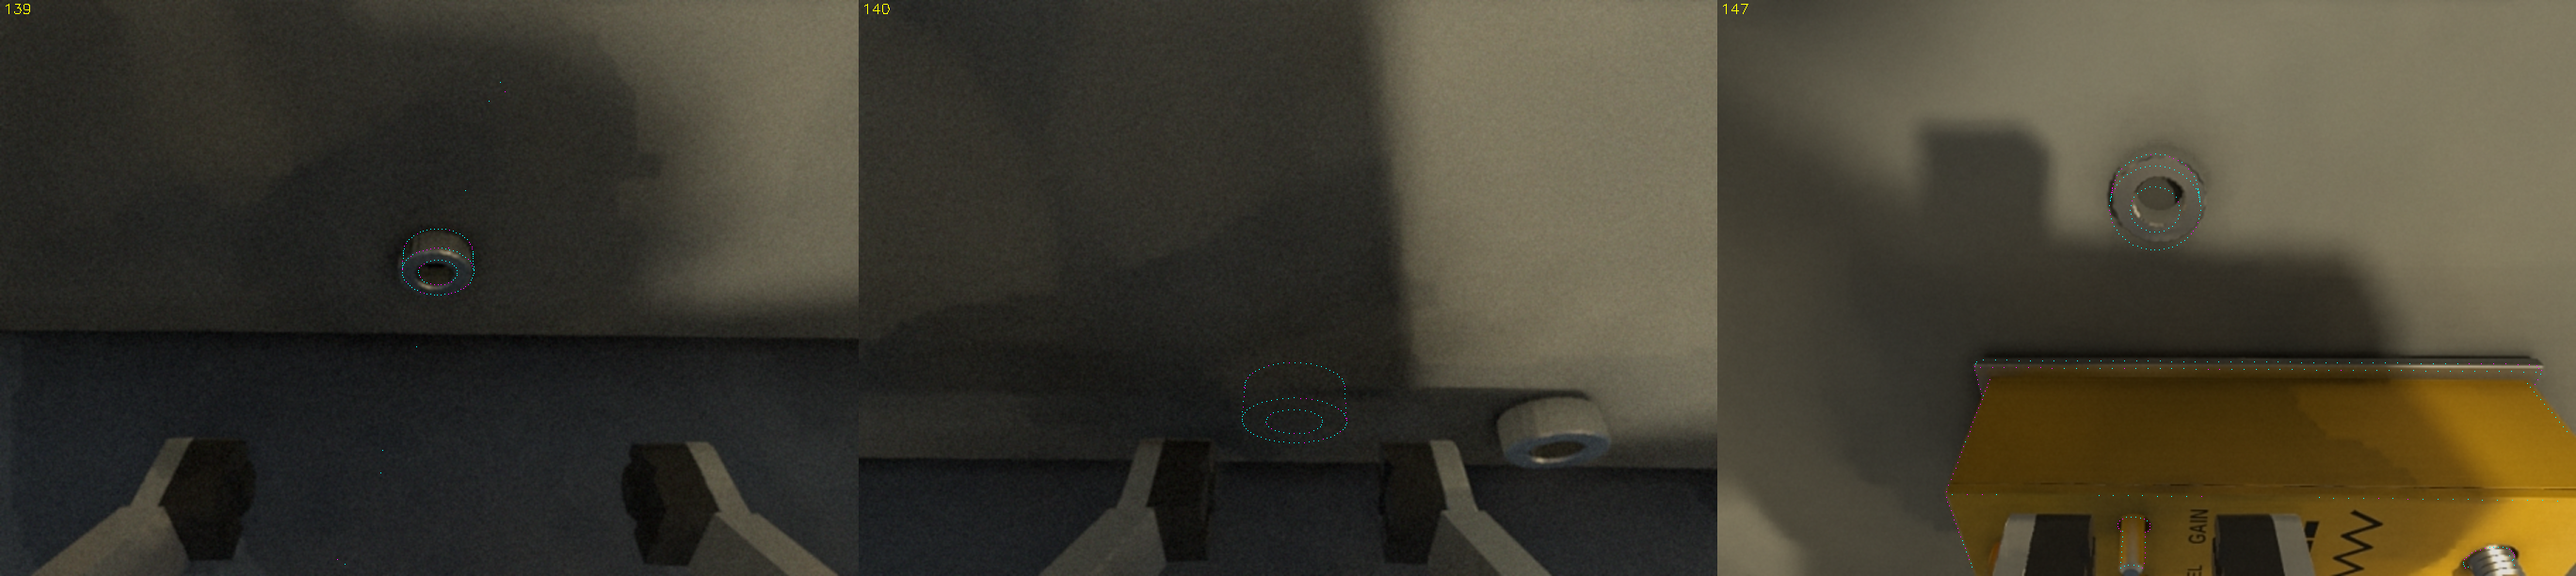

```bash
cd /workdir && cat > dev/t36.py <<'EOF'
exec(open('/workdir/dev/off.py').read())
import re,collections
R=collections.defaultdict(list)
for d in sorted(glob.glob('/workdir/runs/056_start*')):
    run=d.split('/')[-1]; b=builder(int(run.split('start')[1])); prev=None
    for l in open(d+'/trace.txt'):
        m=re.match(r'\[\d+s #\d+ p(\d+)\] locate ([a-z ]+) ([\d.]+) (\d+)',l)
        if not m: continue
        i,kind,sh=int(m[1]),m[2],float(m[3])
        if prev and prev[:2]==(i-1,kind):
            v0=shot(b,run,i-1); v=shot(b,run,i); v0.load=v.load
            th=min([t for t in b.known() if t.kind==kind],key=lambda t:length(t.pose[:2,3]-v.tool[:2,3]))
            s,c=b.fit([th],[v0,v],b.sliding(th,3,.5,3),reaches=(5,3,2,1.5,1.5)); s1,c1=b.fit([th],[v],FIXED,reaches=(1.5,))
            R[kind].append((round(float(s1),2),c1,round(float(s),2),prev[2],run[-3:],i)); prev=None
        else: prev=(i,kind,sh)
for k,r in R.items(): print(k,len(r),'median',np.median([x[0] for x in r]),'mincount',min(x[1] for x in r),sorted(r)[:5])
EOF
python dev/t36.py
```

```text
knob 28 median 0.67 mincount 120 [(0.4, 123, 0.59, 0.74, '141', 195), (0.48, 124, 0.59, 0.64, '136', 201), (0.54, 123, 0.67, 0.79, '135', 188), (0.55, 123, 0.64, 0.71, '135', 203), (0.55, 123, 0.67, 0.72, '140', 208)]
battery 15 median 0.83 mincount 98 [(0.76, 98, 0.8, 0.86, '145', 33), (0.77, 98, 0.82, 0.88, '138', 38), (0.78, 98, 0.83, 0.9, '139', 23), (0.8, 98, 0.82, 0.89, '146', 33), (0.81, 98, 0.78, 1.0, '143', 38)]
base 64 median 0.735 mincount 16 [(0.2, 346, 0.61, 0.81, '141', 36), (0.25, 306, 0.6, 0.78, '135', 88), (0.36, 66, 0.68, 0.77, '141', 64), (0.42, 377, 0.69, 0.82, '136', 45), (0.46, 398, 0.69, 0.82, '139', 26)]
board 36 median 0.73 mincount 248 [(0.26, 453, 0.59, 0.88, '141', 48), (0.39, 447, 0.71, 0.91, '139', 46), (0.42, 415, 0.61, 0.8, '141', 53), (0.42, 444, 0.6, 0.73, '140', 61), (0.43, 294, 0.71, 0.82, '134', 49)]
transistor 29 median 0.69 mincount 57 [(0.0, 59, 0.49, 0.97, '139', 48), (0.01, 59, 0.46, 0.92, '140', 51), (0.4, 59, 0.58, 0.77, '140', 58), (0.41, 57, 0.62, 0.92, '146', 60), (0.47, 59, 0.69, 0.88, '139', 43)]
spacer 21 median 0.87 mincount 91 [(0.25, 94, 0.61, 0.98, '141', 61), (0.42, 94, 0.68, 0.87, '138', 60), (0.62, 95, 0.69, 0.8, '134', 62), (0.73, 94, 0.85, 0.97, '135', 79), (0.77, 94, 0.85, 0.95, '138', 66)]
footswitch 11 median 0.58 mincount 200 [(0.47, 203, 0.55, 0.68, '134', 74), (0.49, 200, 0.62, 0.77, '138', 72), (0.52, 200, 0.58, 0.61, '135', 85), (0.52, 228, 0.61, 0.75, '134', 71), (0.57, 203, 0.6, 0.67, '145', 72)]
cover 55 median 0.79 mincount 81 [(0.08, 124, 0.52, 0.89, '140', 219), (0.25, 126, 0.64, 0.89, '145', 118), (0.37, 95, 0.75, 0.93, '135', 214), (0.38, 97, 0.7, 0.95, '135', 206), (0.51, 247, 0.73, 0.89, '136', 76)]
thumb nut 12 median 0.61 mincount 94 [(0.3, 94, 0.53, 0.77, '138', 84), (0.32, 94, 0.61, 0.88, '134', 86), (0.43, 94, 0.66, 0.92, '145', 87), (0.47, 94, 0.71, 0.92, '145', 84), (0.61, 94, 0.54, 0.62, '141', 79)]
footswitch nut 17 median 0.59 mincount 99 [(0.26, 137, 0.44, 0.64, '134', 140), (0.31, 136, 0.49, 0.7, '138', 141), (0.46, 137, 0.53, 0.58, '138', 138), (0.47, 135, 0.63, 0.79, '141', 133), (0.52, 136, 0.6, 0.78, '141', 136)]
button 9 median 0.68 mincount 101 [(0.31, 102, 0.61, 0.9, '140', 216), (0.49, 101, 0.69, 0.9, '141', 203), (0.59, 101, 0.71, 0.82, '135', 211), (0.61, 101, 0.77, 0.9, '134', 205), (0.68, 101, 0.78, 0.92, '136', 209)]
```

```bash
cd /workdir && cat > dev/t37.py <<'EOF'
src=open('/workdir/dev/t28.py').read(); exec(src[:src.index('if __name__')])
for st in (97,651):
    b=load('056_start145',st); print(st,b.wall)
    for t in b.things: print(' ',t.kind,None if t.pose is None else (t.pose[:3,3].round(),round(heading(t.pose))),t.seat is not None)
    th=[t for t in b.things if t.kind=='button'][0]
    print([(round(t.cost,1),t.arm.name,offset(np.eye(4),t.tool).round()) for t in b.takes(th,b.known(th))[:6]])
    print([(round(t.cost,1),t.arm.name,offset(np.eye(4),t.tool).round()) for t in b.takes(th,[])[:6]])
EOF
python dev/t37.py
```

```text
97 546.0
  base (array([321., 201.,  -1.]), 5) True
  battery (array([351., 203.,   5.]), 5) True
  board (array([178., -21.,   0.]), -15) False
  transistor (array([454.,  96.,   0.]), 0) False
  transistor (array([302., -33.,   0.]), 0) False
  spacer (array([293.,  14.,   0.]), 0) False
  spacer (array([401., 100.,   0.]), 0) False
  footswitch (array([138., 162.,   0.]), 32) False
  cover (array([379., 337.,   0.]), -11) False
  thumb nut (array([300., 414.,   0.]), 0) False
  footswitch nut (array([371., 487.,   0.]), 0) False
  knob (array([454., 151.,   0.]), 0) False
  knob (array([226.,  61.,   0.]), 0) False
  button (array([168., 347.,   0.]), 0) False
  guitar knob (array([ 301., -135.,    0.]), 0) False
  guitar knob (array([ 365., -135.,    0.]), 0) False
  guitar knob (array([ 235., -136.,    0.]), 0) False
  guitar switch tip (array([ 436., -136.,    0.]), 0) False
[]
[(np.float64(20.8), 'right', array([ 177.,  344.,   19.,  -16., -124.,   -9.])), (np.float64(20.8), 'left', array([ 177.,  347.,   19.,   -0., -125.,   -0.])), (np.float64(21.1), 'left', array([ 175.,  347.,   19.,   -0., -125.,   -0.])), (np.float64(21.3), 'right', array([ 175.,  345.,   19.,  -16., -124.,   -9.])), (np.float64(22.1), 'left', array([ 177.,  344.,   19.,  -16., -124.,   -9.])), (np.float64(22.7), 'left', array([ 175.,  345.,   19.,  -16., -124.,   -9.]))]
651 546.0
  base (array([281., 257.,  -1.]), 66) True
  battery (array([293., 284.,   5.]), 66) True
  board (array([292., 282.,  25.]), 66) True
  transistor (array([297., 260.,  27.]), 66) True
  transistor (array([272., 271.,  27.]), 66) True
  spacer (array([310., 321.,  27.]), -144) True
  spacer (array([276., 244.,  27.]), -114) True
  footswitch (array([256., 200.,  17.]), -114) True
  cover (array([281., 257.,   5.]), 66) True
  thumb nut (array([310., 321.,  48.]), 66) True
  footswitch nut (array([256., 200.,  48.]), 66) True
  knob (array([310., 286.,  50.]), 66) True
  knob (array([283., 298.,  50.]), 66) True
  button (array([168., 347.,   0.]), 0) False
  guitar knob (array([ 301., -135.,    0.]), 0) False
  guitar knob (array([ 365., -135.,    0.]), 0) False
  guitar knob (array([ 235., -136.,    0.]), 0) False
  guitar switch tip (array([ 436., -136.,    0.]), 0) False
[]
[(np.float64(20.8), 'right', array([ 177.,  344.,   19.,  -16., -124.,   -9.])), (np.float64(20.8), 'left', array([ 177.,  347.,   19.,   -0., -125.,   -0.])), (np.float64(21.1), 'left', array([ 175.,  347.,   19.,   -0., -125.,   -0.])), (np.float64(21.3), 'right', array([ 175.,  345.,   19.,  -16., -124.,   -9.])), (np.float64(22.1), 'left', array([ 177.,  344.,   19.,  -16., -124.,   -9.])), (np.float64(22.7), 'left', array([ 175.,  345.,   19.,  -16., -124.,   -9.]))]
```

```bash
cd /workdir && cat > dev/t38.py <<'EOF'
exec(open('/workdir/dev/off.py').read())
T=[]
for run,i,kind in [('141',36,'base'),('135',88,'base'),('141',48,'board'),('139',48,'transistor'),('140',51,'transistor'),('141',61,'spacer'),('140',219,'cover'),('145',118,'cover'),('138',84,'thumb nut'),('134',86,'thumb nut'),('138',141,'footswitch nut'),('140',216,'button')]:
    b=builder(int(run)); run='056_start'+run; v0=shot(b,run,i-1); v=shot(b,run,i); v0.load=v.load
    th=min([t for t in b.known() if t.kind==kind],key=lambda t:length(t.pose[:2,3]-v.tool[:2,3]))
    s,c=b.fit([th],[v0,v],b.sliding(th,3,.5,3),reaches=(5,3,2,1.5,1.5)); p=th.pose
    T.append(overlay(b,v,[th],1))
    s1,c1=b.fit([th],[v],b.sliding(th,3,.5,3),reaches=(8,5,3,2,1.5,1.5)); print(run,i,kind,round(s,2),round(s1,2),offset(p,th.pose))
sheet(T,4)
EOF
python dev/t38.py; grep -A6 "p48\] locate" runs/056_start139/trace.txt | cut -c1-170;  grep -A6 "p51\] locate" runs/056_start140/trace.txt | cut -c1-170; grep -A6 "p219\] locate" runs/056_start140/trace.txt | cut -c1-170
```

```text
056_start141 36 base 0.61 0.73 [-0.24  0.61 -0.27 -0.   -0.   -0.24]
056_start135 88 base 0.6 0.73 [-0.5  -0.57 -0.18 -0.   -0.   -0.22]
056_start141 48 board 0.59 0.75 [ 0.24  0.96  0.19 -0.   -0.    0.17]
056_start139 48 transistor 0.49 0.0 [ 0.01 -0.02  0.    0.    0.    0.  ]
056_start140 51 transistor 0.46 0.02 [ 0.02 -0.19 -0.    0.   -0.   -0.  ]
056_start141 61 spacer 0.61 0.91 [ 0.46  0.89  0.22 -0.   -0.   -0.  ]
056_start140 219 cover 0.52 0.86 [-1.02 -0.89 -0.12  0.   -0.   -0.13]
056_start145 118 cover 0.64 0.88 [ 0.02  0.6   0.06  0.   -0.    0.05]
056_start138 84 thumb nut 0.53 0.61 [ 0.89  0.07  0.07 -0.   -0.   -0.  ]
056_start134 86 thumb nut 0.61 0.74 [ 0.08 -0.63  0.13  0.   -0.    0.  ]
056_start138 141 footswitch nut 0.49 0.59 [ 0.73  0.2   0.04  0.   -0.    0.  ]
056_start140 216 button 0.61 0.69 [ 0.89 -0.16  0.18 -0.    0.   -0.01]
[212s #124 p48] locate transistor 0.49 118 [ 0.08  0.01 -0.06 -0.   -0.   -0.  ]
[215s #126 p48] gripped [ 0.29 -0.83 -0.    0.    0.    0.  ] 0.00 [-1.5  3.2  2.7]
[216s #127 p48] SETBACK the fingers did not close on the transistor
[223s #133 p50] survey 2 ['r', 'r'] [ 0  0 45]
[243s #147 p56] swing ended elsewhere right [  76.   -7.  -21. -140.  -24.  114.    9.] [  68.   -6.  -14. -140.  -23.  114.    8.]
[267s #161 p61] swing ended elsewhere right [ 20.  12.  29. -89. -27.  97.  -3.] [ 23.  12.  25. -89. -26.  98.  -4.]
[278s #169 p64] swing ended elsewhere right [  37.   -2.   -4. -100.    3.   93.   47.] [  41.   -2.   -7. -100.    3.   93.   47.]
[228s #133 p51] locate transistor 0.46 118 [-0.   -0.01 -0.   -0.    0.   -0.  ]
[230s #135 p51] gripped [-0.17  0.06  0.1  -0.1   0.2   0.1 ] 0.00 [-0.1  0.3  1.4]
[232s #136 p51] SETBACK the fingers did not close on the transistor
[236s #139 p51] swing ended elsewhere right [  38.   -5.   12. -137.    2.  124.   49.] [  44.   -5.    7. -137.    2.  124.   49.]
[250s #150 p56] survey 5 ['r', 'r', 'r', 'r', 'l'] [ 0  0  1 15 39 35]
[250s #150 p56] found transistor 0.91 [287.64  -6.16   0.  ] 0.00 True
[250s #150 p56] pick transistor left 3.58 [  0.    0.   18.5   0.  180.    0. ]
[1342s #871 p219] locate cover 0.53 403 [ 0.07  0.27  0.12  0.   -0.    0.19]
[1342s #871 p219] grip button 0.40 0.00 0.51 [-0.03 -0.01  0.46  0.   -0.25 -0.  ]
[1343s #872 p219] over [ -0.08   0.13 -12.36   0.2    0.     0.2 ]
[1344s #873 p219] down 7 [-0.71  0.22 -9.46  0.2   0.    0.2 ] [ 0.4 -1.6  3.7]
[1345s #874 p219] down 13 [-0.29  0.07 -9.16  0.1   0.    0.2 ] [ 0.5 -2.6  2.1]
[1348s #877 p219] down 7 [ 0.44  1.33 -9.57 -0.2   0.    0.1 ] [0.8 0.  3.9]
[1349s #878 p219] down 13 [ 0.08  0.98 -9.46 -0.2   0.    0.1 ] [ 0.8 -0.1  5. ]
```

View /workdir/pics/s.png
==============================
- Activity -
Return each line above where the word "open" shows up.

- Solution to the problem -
exec(open('/workdir/dev/off.py').read())
    for l in open(d+'/trace.txt'):
src=open('/workdir/dev/t28.py').read(); exec(src[:src.index('if __name__')])
exec(open('/workdir/dev/off.py').read())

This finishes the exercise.